In this mini-series of guest posts featuring Synaptic Decisions, we'll discuss a breakdown of fuel charges in transportation into four parts: Rate Basis, Price Basis, Price Peg, and Slope. We'll tackle them all in two days of guest posts.
There are several key contract terms to be considered when negotiating deals with transportation carriers. Rate escalation, contract term and term options, shipment commitments and commitment options, service levels, carrier sub-contracting rights, fuel surcharge, performance incentives and payment terms are examples. In the case of fuel surcharges, many shippers grudgingly accept carriers' imposed fuel surcharge schedules. A carrier's recovery of actual added fuel costs makes sense since the risk of rising fuel prices is completely out of their control. But does your carrier's fuel surcharge schedule reflect a fair cost recovery mechanism or does it serve to make them added profit? This article will describe some things shippers should consider when negotiating fuel surcharge schedules with their carriers to help ensure a fairer fuel cost recovery mechanism and so doing -- reduce "all in" transportation costs.
Fuel surcharge schedules are either invoice based or mileage based. In an invoice-based schedule, the surcharge is a percentage of the line haul price and the percentage increases with increasing fuel price. This can result in over charges for shippers in two ways. First, if the percentage is applied to the total invoice amount, it may be applied to accessorial charges (which are not related to fuel). Secondly and more significant is the excess fuel charges shippers pay on short hauls. Here's the reason. Most carriers set a minimum line haul rate that's applicable regardless of shipment mileage (see illustration above). This is logical since carriers incur an actual loading cost at the origination (O) and actual unloading cost at the destination (D) (whether it's a 5 mile trip or a 1,500 mile trip).

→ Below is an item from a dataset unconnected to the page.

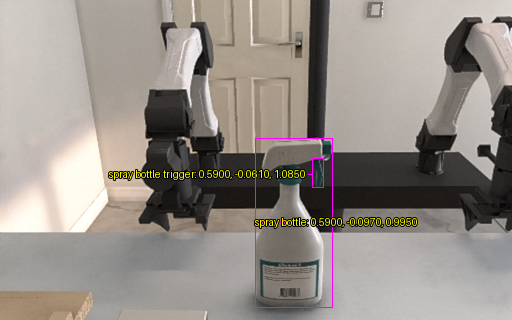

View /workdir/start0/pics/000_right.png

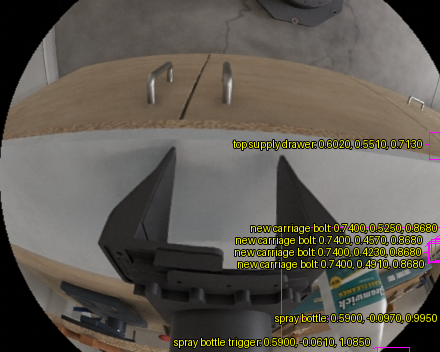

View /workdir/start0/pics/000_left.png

Here's the point. In an invoice-based schedule, if you plot your carrier's fuel surcharges for O-D pairs against the mileage for those O-D pairs, it will look something like the blue curve on the illustration shown above. Even after taking into account fuel consumed in idling, fuel costs are over recovered on short hauls. That's lost value for the shipper. Despite what carriers might say about the ease of administering invoice based schedules or that they under collect on longer mileage hauls and "it evens out for shippers," invoice based schedules should be avoided.
Most carriers use the National On-Highway Diesel Index published by the Department of Energy. The DOE surveys 900 stations across the US and publishes the index weekly. The DOE also publishes indices for 5 regions (called PADDs): I. East Coast, II. Midwest, III. Gulf Coast, IV. Rocky Mountain and V. West Coast. The index in each region has a high correlation to other regional indices as well as the national average index, but it's not perfect. This risk is commonly referred to as basis risk.
For example, since 1994 the average difference (basis) between the National Average and the Gulf Coast (PADD III) has been about 5 cents per gallon. The basis can deviate from the average. In other words, the Carrier's actual fuel cost per gallon in a region may be quite different than the national average index.
To protect themselves from basis risk, carriers dial price contingencies into their base line haul rates. And on average and over time, they collect these contingencies. To avoid this, tie fuel surcharge schedules to appropriate regional price indices.